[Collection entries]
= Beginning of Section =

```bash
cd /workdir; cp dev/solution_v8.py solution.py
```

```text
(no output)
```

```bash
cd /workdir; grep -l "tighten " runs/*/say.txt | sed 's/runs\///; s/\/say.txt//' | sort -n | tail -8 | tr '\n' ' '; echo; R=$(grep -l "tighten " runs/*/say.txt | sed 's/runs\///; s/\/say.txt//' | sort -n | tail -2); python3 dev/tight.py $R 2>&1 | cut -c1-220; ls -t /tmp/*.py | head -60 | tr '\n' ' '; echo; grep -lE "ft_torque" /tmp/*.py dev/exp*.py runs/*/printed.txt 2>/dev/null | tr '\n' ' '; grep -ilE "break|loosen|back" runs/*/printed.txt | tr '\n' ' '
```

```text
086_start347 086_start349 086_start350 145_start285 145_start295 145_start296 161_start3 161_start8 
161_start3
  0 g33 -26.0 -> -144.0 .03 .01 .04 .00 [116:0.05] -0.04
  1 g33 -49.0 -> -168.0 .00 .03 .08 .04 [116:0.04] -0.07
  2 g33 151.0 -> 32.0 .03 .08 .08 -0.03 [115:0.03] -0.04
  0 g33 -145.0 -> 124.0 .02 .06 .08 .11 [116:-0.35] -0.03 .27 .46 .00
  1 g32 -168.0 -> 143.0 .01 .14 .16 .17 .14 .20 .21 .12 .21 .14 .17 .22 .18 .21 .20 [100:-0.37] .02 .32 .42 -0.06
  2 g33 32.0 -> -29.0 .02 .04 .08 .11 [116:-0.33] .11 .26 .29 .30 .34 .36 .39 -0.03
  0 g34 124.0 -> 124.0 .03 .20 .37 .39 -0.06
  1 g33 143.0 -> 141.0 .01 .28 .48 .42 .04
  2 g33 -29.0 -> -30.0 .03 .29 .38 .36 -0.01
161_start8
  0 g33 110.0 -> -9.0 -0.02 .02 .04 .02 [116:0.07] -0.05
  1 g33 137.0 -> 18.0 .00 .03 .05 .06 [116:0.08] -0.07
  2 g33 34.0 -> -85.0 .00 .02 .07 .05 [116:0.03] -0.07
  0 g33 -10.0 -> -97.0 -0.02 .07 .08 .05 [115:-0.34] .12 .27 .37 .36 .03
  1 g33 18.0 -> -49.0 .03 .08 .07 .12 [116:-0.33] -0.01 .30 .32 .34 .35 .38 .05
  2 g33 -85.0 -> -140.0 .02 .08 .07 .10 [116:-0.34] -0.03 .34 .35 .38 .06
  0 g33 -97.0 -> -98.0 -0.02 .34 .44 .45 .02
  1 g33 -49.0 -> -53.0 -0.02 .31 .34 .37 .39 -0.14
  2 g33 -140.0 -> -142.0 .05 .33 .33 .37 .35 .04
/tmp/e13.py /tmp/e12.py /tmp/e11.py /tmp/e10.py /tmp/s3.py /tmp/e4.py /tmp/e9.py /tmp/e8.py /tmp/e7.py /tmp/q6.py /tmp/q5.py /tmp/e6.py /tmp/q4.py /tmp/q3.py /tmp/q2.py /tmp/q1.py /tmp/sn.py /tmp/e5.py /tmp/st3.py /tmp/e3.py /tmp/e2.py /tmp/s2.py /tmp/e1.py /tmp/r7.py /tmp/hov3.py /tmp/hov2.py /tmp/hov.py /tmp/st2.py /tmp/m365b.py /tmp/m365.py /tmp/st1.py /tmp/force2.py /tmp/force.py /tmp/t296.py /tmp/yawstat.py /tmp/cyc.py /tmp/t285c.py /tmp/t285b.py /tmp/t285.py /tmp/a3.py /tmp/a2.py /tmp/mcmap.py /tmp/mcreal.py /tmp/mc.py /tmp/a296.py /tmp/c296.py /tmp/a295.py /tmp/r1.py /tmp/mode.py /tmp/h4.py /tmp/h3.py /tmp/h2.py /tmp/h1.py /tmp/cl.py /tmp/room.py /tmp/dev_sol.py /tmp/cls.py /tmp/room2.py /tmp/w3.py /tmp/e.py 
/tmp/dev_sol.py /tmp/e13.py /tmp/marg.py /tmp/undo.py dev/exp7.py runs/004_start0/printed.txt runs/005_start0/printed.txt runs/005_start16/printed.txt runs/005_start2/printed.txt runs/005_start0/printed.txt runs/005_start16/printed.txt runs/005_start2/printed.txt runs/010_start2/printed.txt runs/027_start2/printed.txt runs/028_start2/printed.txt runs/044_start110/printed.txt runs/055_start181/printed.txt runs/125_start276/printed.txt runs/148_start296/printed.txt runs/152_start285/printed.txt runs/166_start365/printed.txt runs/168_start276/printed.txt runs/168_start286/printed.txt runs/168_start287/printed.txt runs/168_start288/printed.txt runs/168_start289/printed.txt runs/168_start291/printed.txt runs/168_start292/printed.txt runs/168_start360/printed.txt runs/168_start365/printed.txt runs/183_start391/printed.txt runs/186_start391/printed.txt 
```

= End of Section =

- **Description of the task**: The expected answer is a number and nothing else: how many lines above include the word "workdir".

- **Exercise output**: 2